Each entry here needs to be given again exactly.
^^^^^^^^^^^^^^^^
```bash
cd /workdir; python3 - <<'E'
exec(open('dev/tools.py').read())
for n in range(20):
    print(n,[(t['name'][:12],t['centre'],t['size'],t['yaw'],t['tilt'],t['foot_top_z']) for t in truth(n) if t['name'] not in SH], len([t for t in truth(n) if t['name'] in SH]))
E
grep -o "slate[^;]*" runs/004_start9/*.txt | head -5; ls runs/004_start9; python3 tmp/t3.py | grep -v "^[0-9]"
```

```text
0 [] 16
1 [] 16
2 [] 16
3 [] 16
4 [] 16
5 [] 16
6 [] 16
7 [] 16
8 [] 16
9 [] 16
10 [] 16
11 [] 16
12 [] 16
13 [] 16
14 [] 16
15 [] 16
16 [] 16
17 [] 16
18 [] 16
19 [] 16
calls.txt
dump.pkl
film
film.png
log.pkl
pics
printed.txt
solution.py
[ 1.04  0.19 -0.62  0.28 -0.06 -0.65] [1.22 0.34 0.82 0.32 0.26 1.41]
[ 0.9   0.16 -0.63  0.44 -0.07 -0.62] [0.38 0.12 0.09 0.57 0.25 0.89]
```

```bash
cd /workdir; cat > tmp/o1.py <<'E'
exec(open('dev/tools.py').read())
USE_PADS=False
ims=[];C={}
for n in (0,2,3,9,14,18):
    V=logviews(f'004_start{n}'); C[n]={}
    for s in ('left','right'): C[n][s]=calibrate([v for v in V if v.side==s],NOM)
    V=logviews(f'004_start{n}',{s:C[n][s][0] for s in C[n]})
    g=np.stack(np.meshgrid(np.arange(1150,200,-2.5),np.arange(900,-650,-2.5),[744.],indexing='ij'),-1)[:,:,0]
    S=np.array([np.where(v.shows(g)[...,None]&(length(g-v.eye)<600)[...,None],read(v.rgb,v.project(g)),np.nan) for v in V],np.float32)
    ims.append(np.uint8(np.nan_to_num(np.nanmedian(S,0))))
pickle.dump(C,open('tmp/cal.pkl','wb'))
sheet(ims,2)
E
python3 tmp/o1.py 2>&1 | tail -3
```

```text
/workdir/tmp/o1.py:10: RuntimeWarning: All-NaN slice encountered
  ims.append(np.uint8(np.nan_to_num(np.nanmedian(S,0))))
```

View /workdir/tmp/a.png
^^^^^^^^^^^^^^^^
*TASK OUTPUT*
```bash
cd /workdir; python3 - <<'E'
exec(open('dev/tools.py').read())
for n in range(20):
    print(n,[(t['name'][:12],t['centre'],t['size'],t['yaw'],t['tilt'],t['foot_top_z']) for t in truth(n) if t['name'] not in SH], len([t for t in truth(n) if t['name'] in SH]))
E
grep -o "slate[^;]*" runs/004_start9/*.txt | head -5; ls runs/004_start9; python3 tmp/t3.py | grep -v "^[0-9]"
```

```text
0 [] 16
1 [] 16
2 [] 16
3 [] 16
4 [] 16
5 [] 16
6 [] 16
7 [] 16
8 [] 16
9 [] 16
10 [] 16
11 [] 16
12 [] 16
13 [] 16
14 [] 16
15 [] 16
16 [] 16
17 [] 16
18 [] 16
19 [] 16
calls.txt
dump.pkl
film
film.png
log.pkl
pics
printed.txt
solution.py
[ 1.04  0.19 -0.62  0.28 -0.06 -0.65] [1.22 0.34 0.82 0.32 0.26 1.41]
[ 0.9   0.16 -0.63  0.44 -0.07 -0.62] [0.38 0.12 0.09 0.57 0.25 0.89]
```

```bash
cd /workdir; cat > tmp/o1.py <<'E'
exec(open('dev/tools.py').read())
USE_PADS=False
ims=[];C={}
for n in (0,2,3,9,14,18):
    V=logviews(f'004_start{n}'); C[n]={}
    for s in ('left','right'): C[n][s]=calibrate([v for v in V if v.side==s],NOM)
    V=logviews(f'004_start{n}',{s:C[n][s][0] for s in C[n]})
    g=np.stack(np.meshgrid(np.arange(1150,200,-2.5),np.arange(900,-650,-2.5),[744.],indexing='ij'),-1)[:,:,0]
    S=np.array([np.where(v.shows(g)[...,None]&(length(g-v.eye)<600)[...,None],read(v.rgb,v.project(g)),np.nan) for v in V],np.float32)
    ims.append(np.uint8(np.nan_to_num(np.nanmedian(S,0))))
pickle.dump(C,open('tmp/cal.pkl','wb'))
sheet(ims,2)
E
python3 tmp/o1.py 2>&1 | tail -3
```

```text
/workdir/tmp/o1.py:10: RuntimeWarning: All-NaN slice encountered
  ims.append(np.uint8(np.nan_to_num(np.nanmedian(S,0))))
```

View /workdir/tmp/a.png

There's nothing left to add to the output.